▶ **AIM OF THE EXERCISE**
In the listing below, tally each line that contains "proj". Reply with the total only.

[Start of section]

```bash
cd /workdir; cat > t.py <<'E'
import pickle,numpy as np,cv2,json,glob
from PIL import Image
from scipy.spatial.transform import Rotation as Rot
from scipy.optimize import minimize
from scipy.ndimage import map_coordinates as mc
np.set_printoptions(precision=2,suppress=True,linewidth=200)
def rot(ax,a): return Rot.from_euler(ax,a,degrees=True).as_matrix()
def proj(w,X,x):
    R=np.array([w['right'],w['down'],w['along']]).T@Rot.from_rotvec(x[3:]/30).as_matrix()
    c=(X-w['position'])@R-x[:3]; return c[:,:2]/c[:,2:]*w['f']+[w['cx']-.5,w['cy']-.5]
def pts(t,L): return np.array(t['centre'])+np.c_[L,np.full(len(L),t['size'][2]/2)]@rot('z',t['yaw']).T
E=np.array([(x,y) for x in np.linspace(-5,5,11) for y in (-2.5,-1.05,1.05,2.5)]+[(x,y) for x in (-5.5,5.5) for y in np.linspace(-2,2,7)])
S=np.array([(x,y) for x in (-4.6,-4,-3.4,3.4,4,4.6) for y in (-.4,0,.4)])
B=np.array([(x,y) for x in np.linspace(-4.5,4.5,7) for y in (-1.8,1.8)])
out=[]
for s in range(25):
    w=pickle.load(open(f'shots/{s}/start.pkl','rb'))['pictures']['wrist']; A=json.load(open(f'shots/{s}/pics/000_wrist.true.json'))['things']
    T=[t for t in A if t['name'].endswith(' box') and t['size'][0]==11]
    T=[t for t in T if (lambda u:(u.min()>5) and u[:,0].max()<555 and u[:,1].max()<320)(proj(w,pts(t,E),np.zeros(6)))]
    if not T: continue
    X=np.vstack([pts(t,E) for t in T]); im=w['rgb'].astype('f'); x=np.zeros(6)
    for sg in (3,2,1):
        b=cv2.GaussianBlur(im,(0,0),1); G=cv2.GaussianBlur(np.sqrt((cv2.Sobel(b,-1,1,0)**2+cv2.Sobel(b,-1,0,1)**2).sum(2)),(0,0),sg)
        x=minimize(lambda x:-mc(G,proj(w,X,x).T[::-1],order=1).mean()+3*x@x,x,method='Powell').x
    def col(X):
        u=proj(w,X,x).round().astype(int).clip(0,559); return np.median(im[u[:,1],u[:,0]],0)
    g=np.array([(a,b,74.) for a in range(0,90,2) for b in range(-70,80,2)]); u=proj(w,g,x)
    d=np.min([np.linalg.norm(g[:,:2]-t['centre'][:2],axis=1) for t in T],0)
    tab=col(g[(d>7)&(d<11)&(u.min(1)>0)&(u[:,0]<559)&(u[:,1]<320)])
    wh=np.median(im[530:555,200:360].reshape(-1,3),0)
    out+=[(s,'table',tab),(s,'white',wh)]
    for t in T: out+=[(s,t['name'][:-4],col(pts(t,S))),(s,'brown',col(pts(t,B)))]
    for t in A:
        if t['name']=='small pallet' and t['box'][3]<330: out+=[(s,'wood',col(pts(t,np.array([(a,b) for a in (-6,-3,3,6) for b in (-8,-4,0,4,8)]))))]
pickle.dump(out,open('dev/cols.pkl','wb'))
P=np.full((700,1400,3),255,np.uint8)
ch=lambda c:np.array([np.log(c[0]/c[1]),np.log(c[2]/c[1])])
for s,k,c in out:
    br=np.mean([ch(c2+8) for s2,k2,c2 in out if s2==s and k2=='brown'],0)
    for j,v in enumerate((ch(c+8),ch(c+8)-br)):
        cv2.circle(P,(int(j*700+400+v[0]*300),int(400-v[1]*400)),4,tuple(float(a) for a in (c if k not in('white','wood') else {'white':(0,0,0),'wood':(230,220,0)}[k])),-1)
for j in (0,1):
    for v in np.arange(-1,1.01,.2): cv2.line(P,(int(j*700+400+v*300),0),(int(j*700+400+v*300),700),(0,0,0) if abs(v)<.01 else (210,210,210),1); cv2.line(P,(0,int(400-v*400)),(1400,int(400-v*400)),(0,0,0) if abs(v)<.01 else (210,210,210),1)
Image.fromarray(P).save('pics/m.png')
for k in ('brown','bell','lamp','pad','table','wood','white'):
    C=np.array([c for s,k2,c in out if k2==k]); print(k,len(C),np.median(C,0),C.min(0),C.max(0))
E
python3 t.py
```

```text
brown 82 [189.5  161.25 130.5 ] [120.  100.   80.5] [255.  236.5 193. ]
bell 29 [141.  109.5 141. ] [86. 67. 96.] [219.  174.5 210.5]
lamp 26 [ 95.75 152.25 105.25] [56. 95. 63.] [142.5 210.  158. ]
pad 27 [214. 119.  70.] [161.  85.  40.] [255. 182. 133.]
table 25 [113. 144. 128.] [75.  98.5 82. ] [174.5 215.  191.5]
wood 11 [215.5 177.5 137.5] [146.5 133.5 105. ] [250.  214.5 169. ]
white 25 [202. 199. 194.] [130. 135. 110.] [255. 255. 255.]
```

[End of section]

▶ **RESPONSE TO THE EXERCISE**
5